I’ve put together a new family budget that’s still on the lower-end of what I’d like to be able to spend, and it’s not pretty. I’m tracking it in YNAB to try to actually start budgeting vs just hoping that I get my bonus and stock to pay my bills and save adequately. I feel sad that there seems to be no “winning” this game–the best I can do is try really hard to maintain a job that pays better than I expect to be paid for the next 30 years. Once the house is paid off then… I guess, at 67, we’ll be in better shape?

But as I see many get sick or pass away in their late 60s, I feel sick thinking of trying to make it until then to enjoy life. Even if I live to 100, this doesn’t mean my loved ones will. I keep thinking about how men die younger… how my husband turns 40 next year… (I’m not far behind)… how maybe he has 25 years left to live. I mean, my dad died at 67. It’s difficult to process how short life really is. These are the good years. As long as everyone in our family remains healthy. My kids are young, we’re in our prime, I guess — but it doesn’t feel good at all. It feels terrifying. It feels like I’m watching life slip away and the best I can do is try to plan for what job I’ll get next after whatever one I’m in currently falls apart.

This budget seems impossible, both in that it requires way too much spending AND does not really allow me to spend what I want to spend. Boo hoo, I know, I’m a spoiled brat. But I want to be able to take family photos and go on vacation and dine out and send my kids to summer camp. All “wants” for sure, but why does the next person deserve these things more (or less) than I do? Yea, maybe I should have married someone who cared about earning more income, but given that he doesn’t care he’s actually earning a lot and still able to take care of our kids part time. But I don’t see him earning more… ever… which means I’m just – stuck. And I think the weight of that has really hit me lately. That I have 30 years left of working and that’s a short time and a long time. 30 years of life is short and will go by fast, especially if all the living I’m doing is on exhausted weekends. I really want a job that is fulfilling–one where I don’t dread waking up every day. But can I get a job that is fulfilling and also pay the bills? In a HCOL area? I really feel pessimistic about this.

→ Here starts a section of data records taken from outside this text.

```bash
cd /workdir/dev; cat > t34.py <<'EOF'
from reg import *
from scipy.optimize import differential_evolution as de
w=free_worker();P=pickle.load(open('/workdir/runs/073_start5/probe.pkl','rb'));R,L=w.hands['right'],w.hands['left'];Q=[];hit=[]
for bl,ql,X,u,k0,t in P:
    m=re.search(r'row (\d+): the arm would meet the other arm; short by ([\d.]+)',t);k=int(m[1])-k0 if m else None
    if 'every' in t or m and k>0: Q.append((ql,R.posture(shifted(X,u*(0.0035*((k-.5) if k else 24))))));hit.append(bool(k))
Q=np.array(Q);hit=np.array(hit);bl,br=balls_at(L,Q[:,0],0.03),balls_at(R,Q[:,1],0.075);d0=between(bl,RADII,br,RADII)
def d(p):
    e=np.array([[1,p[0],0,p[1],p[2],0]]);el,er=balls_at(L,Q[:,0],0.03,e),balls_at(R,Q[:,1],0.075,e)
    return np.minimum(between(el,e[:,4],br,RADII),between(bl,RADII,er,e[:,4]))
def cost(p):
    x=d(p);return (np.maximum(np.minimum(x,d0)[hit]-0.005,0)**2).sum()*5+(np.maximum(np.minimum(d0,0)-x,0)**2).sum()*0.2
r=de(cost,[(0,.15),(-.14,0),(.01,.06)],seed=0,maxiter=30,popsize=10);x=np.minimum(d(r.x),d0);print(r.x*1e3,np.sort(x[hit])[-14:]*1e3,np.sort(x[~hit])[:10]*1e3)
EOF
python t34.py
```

I also feel like I have to make a change soon. I can’t keep doing this.

The budget: $15k

  • Home: $9000 (mortgage, taxes, insurance, renovation/maintenance)
  • Health & Insurance (Life/Disability): $1200 (*health insurance through work not included)
  • Car: $800 (*includes saving for a new car every 10 years)
  • Food: $1500
  • Life: $2500 (kids activities/preschool – with only one kid in preschool at a time, shopping, travel, tech, gifts, etc)

$180,000 / year of spending

Saving Goals $11.6k

  • 401k/Roth – $8.5k
  • 529 – $1k
  • ESPP – $2.1k

$139.2k / year of saving (57.5k pre tax)

Total:

  • $261.7k post tax
  • $57.5k pre tax

Income needed – $493.5k

That makes sense… in that, as I’ve always said, in order to live a middle class lifestyle (this doesn’t include what I’d consider upper middle class lifestyle such as home cleaner, personal trainer, a larger shopping budget, etc) you need a $500k income here. Granted, this is a high savings rate, so if we were to cut back not the savings we could splurge a bit more… but the reason I’m focused on saving so much is that most years we probably won’t be able to! Right now any high earning year must be a high savings year too.

The reality is that we’re not going to be a $500k a year income family. My husband, if he keeps his job, is going to contribute $100k to that. I cannot see how I can find a job that pays $400k a year. It seems much more realistic to imagine both of us earning $250k, give or take, than for me to have a job that actually pays $400k every year for the next 30 years.

My reality is in my current career path I can likely earn $150k with bonus in some sort of stable way. Sure, this year I’m on track to make $750k+, if I keep my job, but that’s just because my stock grant is worth a lot. I’ll never earn that again. I have to live and plan based on an $150k income. So $250k total. I tried to put together a plan based on $250k income and I run out of places to cut.

$250k income… should spend ~ $12.5k / month

The budget: $12.5k

  • Home: $8000 (mortgage, taxes, insurance, minimum fixes)
  • Health & Insurance (Life/Disability): $1200 (*health insurance through work not included)
  • Car: $500 (*we buy cheapest cars possible)
  • Food: $1000 (not really realistic but some people do it)
  • Life: $1500 (all spending goes to kids activities, no travel, no shopping or hair cuts or anything)
  • $1.5k/mo left for saving — plus anything else pre-tax, so maybe max 2 401k and that’s it

Doable? I guess so. But again that’s assuming my husband keeps his $100k/yr job AND I manage to maintain $150k a year employment for the next 30 years. Maybe in 20 years $150k won’t seem like a large salary due to inflation, but then all of our costs — except mortgage — will have increased as well.

I just don’t know how to do it. And we’re “high earners.”

I’m trying to get us closer to that $12.5k budget now, which allows us to save more in our higher earning year and maybe will free us up for more flexibility later. But when is later?

I want to change careers entirely. I have some ideas. I’m scared to start over. I feel like I won’t be able to compete with 20-somethings. I have these ideas but then I’ve been on maternity leave for 2 months now and I haven’t taken a class or anything, which I could have done. My mind is scrambled eggs at the moment. But I don’t have the drive or focus or something to work for anything. Which is my problem. I admit it. Am I lazy? Perhaps. But also something is wrong with my mind. I can’t focus. It’s the bad anxiety. The ADHD. The ruminating on everything I say and do that’s so wrong. I feel lonely alone and anxious with others. I don’t know. It’s all too much.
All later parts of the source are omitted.